絵描きの「俺」の趣味はランパブ通い。ある日のランパブの帰り、具合の悪くなった北田を抱えてタクシーを待っていたけれど、待てども待てどもうまい具合にタクシーが捕まらないから、俺は腹が立ち家に帰ってしまった。

 そしたら、北田が死んだとの報。北田が死んだのは自分のせいではないのに、なんだか葬式で気詰まりになって、ランパブにいって妻と出会う。

 俺は良家の長男であって、金を借りようと母に会いに行くと、前借と引き換えに、見合いに行くよう言われた。

 俺は見合いに行ったが、相手の新田富子という女はブサイクだったら、「やはり鰻はこうやってちゅるちゅる吸って食うのが一番うまいですね」などとふざけて、見合いをぶち壊してやった。

 そうして後日、知り合いの吉原という画家の個展に行ってみると、思いのほか絵がいい。うまく言えないのだが「いい」のである、と俺は感じる。さらに吉原はテレビのコメディアンなんぞと話している。新進気鋭、注目の画家であった。そして、友人の木崎から吉原が結婚したと伝えられる。

 新田富子と。

 その翌週、俺は今の妻である「サトエ」と結婚した。

 三か月後、果たして俺の部屋はひどく散らかっていた。サトエはうまくものを片すということができないからだ。

 久しぶりに母のところへ金を借りに行くと、九代目の叔父さんがいて、母の店をつぶさざるを得ないだろうとかなんとか話している。

 吉原が記者に囲まれていた。ゴルマル賞のセレモニーであった。そこで俺は、吉原の奥さんが美人だ、とみんなが口々に行っているのを聞く。

 新田富子は、あのような美人な女だったか、と俺は不思議に思うが、来ている着物には見覚えがあった。

 そして、簡易携帯電話に通知がある。

「お母さんがなくなりました」

 吉原がテレビに出ているのを、俺も見ていた。そして今や自分とは天と地になったこの状況でも、俺は絵をかければ吉原と逆転できると夢想する。

 吉原と逆転して、富子の愛を得られると。

 俺は絵をかくための、絵の具の金を無心しようと友を訪ねる。

 けれども、友はあいにく俺に貸す金なんてなさそうだから、俺は仕方なく吉原に金を借りることにする。自分が弱いふりをして、金を借りて逆転するのだ、とたくらむ。

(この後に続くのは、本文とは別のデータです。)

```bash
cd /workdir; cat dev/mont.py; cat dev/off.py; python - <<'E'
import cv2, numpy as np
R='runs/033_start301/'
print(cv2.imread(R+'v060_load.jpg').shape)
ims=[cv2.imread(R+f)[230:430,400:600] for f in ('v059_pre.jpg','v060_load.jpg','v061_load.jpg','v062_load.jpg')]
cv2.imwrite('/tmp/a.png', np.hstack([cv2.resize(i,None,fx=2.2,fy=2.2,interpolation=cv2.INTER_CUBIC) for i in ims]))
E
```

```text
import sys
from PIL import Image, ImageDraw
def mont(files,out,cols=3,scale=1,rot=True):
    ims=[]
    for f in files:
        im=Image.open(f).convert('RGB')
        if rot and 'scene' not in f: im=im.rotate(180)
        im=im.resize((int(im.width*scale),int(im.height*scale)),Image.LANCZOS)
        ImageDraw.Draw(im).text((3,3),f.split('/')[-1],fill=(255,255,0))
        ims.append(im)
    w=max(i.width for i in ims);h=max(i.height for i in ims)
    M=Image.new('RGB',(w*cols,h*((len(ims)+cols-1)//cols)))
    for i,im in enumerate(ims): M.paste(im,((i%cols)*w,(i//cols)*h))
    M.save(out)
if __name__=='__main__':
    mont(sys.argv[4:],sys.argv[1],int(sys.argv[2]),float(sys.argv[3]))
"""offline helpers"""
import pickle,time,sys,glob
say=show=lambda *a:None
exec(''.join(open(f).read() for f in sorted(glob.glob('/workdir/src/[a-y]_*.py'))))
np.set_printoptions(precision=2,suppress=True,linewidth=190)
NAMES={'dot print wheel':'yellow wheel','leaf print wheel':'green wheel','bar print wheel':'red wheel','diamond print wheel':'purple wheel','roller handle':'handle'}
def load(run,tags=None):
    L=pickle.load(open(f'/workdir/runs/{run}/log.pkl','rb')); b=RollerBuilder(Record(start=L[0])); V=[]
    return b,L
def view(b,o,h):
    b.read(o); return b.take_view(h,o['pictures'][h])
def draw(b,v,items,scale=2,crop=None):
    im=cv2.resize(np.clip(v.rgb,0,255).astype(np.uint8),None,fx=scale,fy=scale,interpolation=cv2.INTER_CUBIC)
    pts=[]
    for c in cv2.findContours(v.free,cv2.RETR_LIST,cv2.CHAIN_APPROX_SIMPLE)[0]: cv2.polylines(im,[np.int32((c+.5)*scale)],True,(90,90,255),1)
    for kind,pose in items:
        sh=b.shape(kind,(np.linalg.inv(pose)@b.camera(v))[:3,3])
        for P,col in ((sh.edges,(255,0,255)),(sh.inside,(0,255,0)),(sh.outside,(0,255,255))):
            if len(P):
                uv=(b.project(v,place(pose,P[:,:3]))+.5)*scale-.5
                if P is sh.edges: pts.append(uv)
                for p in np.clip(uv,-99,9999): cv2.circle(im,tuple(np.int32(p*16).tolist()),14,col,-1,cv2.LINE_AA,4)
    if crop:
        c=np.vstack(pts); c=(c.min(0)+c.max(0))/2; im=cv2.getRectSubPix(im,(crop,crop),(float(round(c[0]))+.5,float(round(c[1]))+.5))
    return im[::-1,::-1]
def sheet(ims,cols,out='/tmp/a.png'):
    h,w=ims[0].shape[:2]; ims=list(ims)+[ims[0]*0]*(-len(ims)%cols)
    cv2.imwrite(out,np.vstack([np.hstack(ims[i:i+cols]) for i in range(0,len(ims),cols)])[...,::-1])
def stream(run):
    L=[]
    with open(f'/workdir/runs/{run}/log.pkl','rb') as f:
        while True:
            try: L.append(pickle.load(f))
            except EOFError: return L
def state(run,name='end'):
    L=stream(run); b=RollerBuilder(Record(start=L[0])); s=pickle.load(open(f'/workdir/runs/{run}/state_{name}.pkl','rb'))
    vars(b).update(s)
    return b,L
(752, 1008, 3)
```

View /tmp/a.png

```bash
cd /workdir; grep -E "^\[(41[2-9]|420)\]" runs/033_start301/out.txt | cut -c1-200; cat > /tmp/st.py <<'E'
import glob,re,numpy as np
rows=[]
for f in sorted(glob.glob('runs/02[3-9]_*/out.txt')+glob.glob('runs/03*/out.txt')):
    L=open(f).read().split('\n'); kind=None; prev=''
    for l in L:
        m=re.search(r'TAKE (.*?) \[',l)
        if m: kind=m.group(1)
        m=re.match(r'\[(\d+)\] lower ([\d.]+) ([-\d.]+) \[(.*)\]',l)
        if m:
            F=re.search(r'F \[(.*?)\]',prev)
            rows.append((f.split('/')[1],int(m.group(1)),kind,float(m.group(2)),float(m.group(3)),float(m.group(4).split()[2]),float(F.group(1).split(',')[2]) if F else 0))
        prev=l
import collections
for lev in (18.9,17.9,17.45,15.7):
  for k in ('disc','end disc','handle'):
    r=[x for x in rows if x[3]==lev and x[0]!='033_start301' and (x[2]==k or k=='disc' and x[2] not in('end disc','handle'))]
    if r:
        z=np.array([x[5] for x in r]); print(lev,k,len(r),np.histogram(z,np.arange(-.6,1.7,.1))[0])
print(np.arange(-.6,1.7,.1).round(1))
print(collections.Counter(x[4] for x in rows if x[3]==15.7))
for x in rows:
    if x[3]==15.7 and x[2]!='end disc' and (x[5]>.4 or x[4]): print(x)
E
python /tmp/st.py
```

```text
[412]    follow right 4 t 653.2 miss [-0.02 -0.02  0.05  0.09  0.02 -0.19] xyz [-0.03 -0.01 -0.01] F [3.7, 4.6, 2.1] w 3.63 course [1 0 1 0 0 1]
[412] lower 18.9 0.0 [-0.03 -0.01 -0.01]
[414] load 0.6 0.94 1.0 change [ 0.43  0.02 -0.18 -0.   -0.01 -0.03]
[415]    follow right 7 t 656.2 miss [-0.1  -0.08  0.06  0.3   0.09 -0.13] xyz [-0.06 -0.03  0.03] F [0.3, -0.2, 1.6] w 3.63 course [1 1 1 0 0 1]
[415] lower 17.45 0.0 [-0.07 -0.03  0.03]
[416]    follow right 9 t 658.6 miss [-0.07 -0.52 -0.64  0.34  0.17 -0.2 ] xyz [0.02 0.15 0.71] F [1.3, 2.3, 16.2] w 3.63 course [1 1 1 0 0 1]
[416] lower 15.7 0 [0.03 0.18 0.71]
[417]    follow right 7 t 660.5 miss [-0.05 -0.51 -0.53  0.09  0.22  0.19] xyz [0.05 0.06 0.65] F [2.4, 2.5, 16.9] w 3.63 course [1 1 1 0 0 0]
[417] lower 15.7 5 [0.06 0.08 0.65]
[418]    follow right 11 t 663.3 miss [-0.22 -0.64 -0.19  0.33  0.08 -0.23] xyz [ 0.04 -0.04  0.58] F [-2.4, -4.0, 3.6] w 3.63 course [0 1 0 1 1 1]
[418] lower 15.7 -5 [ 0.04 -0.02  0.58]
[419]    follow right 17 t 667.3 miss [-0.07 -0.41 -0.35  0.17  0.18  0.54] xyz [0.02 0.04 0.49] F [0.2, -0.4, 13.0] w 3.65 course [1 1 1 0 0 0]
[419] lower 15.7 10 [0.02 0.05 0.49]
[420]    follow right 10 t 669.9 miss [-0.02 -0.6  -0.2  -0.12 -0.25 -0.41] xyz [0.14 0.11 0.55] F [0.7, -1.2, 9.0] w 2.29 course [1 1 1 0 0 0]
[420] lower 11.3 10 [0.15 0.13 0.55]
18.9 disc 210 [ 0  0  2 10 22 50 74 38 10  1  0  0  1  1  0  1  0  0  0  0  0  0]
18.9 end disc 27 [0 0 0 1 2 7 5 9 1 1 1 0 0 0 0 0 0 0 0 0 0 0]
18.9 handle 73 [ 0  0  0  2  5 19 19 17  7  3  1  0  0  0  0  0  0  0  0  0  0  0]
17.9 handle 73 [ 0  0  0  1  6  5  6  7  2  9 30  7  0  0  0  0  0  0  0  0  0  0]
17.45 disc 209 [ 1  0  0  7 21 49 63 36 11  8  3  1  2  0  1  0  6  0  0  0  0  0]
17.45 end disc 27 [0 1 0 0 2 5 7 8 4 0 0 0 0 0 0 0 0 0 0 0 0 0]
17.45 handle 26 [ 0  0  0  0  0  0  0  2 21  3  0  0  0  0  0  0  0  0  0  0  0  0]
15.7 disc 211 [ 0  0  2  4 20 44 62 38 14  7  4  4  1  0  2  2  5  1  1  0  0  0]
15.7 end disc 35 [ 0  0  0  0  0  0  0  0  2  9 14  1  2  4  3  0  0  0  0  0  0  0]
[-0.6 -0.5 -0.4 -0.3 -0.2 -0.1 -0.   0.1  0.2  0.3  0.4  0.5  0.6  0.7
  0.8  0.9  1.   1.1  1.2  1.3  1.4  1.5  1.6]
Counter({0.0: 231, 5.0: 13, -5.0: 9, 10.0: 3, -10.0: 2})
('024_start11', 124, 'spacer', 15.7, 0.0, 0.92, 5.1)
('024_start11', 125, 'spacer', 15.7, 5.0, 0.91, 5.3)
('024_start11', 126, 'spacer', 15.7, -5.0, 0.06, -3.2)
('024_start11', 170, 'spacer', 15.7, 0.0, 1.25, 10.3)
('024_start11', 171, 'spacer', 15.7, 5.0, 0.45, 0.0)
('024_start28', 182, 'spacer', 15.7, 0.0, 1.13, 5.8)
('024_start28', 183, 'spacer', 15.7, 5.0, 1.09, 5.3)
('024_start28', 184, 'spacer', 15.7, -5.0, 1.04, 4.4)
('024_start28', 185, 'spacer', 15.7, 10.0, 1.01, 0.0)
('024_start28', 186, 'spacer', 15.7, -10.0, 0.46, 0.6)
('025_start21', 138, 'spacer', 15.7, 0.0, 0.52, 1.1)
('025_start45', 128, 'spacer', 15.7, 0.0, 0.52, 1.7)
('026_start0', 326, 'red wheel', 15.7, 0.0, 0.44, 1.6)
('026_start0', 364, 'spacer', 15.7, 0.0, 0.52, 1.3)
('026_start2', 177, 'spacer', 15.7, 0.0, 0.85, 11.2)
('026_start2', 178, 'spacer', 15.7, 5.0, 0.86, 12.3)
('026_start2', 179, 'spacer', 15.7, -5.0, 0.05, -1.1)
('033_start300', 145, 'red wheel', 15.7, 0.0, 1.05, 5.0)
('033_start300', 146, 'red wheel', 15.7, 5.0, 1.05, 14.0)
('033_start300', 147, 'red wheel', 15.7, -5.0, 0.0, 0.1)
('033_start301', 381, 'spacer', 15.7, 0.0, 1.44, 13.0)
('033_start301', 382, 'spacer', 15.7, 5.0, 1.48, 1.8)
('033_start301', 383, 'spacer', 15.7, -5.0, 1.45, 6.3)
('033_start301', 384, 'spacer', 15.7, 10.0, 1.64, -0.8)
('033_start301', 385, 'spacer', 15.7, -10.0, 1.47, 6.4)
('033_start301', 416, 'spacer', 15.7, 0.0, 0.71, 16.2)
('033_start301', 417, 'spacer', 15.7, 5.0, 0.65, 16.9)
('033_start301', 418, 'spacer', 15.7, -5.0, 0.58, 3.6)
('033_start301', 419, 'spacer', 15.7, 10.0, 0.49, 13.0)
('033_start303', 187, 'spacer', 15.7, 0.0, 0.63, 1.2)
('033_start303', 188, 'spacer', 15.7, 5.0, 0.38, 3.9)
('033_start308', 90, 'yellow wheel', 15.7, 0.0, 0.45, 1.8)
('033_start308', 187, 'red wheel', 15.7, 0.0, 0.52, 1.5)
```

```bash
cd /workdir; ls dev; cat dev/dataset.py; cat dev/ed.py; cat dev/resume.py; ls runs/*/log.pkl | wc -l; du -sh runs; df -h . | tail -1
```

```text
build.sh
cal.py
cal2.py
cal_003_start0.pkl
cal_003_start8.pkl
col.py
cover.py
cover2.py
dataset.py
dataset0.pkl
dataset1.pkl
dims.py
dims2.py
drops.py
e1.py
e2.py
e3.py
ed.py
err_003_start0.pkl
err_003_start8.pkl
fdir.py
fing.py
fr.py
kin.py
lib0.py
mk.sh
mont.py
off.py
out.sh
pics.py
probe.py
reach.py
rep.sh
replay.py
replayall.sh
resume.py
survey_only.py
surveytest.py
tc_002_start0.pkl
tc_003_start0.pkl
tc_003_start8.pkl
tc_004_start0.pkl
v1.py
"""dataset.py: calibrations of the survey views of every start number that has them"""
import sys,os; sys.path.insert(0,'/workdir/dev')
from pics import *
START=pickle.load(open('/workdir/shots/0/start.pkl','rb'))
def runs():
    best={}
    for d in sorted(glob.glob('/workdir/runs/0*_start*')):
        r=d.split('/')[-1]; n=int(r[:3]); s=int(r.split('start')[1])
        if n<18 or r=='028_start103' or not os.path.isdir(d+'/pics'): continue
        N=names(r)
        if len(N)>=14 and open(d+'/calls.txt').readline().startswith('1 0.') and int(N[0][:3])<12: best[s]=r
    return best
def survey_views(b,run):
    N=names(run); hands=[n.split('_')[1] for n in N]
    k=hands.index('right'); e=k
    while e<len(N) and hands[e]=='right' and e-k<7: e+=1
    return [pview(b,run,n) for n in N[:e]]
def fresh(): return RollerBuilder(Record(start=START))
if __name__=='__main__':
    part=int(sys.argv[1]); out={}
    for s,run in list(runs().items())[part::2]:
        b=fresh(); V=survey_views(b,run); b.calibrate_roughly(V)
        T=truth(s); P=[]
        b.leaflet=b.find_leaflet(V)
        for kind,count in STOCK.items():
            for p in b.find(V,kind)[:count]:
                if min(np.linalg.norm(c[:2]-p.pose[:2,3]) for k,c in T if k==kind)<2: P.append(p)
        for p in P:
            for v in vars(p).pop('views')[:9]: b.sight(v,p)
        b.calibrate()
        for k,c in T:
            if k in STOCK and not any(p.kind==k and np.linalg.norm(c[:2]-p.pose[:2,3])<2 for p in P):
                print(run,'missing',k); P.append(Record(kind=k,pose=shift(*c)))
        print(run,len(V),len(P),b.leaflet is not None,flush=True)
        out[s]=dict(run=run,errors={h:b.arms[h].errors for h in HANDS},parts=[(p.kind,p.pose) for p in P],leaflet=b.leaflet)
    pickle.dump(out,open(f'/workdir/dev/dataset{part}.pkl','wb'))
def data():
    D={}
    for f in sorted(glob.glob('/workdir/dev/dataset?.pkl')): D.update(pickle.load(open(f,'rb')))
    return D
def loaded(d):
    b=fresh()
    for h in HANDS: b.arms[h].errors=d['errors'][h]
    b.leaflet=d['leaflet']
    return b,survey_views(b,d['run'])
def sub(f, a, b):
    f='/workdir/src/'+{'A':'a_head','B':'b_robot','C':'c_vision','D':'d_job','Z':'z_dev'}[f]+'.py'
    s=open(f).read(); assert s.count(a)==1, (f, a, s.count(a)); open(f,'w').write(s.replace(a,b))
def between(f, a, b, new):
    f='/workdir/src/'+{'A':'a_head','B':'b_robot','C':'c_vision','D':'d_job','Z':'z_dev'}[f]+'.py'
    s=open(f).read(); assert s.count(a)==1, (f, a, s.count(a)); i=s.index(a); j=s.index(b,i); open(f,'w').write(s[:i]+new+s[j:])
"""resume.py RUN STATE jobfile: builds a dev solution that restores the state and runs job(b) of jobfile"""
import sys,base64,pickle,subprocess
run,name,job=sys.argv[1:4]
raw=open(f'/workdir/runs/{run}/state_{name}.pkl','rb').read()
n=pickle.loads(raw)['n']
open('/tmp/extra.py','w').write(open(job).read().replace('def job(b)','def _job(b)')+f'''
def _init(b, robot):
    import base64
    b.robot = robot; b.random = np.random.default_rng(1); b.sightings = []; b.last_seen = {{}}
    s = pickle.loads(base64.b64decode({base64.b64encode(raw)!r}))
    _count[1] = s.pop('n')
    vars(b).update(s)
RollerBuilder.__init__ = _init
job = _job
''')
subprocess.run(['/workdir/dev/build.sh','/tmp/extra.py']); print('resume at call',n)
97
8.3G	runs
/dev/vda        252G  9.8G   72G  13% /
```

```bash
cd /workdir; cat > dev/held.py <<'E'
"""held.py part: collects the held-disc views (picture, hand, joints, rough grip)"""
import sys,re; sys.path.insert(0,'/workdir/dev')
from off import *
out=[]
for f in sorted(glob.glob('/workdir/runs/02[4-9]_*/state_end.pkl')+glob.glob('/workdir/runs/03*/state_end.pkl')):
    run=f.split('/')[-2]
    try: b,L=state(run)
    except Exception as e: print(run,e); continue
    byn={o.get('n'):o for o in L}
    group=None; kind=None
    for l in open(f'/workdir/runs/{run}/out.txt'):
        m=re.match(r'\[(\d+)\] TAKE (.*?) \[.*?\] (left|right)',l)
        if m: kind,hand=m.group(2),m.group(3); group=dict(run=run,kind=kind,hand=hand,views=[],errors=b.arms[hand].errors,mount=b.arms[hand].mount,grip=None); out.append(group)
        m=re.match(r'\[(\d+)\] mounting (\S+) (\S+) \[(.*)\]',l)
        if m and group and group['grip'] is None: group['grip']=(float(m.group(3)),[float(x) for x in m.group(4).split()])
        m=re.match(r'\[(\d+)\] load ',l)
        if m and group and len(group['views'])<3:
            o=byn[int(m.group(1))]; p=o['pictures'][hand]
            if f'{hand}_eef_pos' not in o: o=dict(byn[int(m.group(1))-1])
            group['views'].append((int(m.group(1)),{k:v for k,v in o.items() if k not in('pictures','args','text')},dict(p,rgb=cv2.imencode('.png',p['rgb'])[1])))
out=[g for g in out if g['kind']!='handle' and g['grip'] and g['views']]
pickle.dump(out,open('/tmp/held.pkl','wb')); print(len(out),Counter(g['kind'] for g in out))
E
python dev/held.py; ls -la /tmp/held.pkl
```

 吉原からは金を借りれて、おまけにハムももらえたけれども俺は、ひどい屈辱を浴びせられた。

 ものすごい爆音で目を覚ますと、俺は空港のはずれに倒れていた。のどが渇く。観覧車が見える。

 隣の妻のサトエが俺のつぶやきに反応してペットボトルのお茶を渡してくれる。

 二人で吉原の個展に向かう。

 俺は思う。外見上、俺はうまく歩けているのだ、と。青空は、きれぎれになって腐敗していて。

 

 4.   まとめ

 妄想と現実が切れ切れに変わり、ついていくのが困難な小説である。

 吾輩もこうしてネタバレをかいたが、おそらく魅力の十分の一も伝えられていない。

 ぜひ、一読をお勧めする次第なのである。